Her time studying Japanese woodblock printmaking at the Kyoto Seika University proved life-changing. “The Japanese way of teaching is embodied and based on repetition, which is more holistic than cerebral,” she said. “Even though I could see, every day, how I wouldn’t ever be the best, it didn’t matter. Just showing up and trying was enough.”

With this varied history, Ho’s work generally features the animal kingdom, both human and non. “It strikes me how much of a tender connection we have to our animal companions, which sometimes I explore in my prints,” she said. “And people, well, people are interesting! We assume everyone is like us, then things happen which make us realize how different we are.”

In addition to creating art, Ho has taught printmaking to students internationally for fifteen years. “I teach them the rules,” she said, “then encourage them to break them!”

While Davidson Galleries hosted an opening reception on October 6, Ho visited Seattle on November 3 as part of a larger tour of the U.S. “I will be doing a mini, for me, maxi, tour of various universities, who have all generously invited me to be a visiting fellow!” Ho relayed before the visit. “So I’m going to be in University North Carolina Charlotte, University of Tennessee, Knoxville, University Indiana Bloomington, University Utah, Salt Lake, and University of Hawaii, Hilo. I’m really excited.”

During this university tour, Ho focused her lectures on color blends. “The project is called Meet Me at the Edge of Infinity, which is about how blends are not used in commercial printing technology, as we have created pixelation, and furthermore, the computer screen is also based on dots,” she elaborated. “However, we are surrounded by blends in nature. I would like students to consider color blends in their creative work and reflect on the metaphoric and psychological results, and how it might speak to nuanced conversations, the non-binary and the analogue.”

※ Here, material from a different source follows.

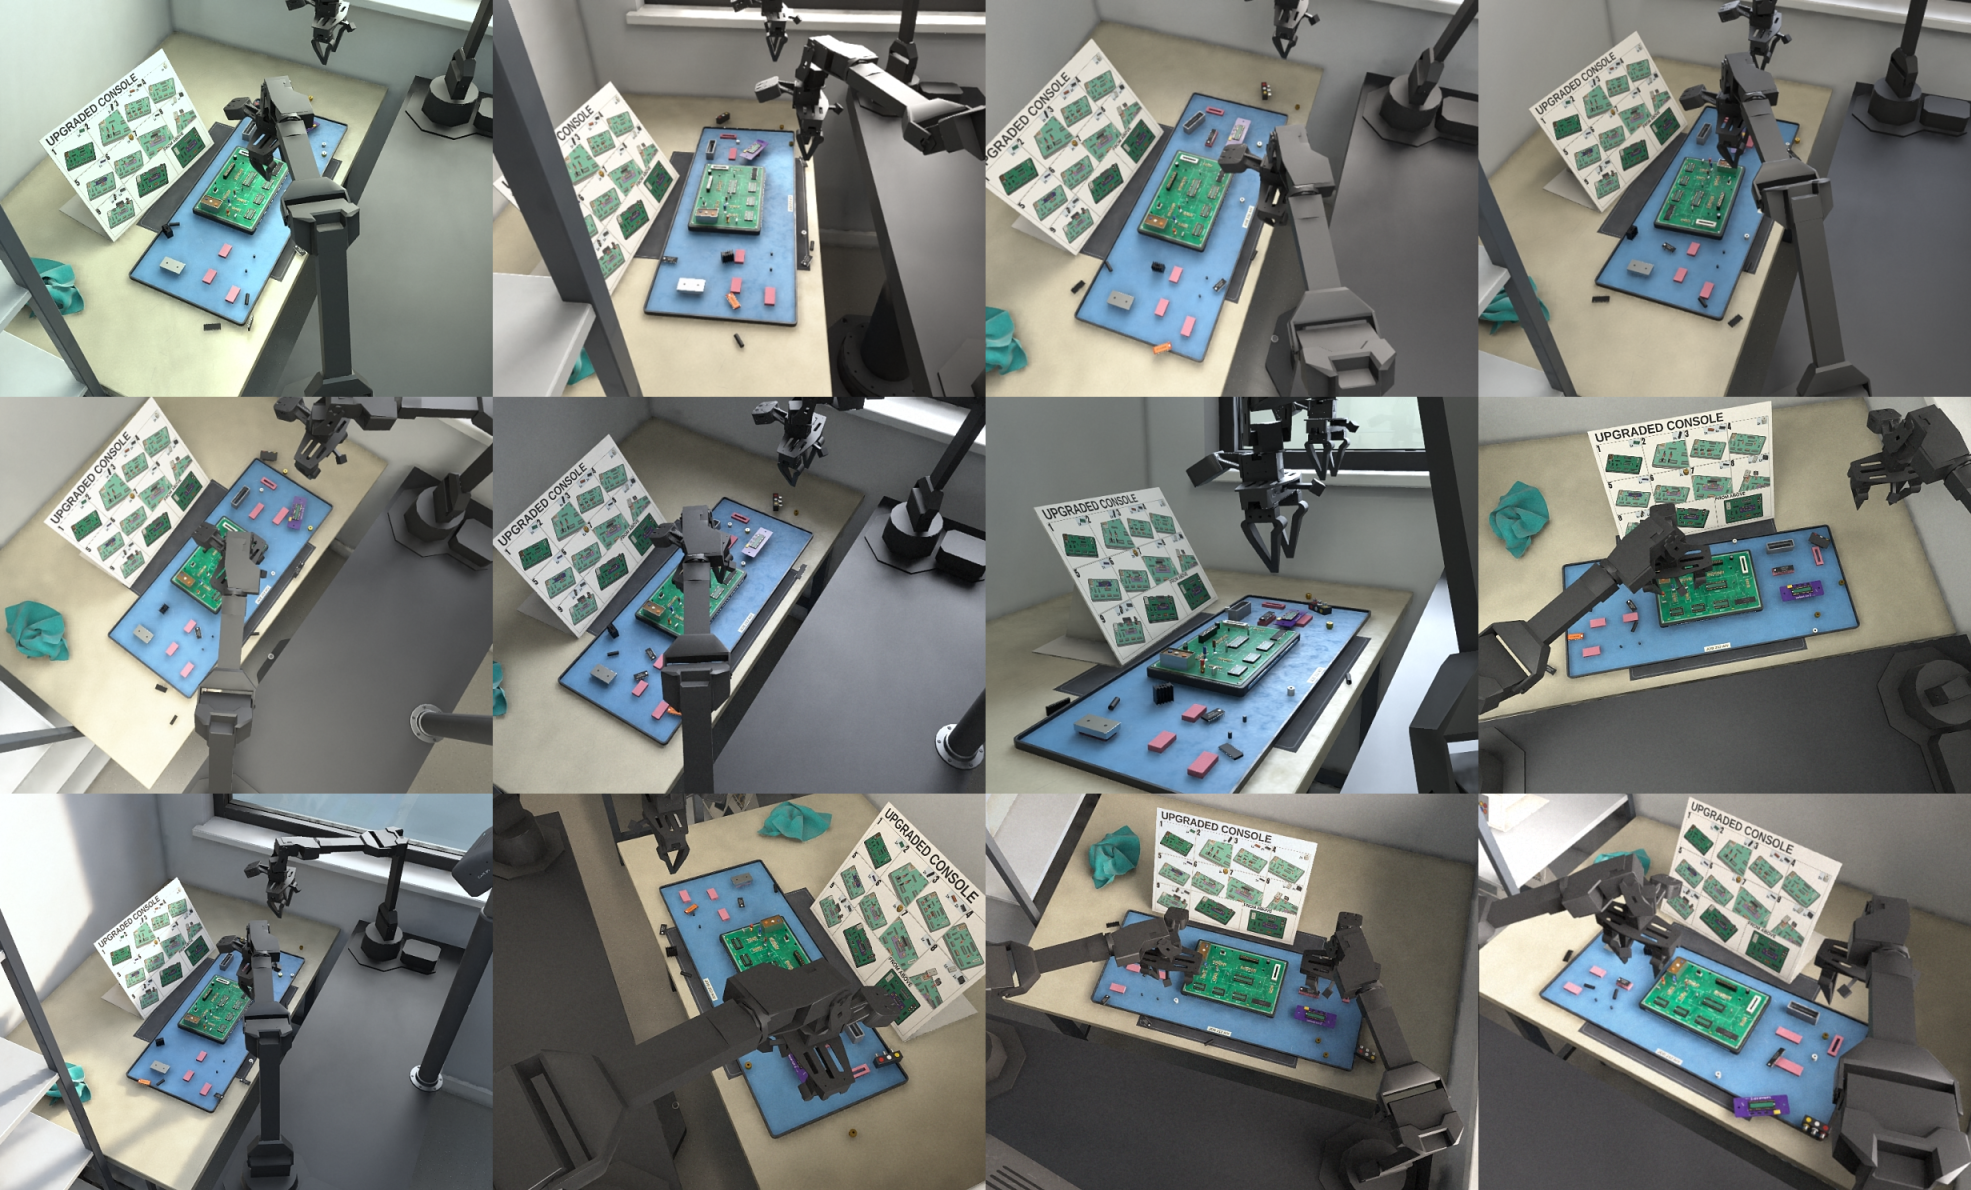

Then, she’ll head back to the UK. “After this show I’m going to spend time in a winter residency in North Wales called Mawddach, which is on the mouth of a river in the middle of nowhere,” Ho said. “I hope to make work that explores darkness and shadows… but who knows?”

Right Here, Right Now: Stories from These Times runs from October 7 to November 26 at Davidson Galleries, 313 Occidental Avenue South, Seattle.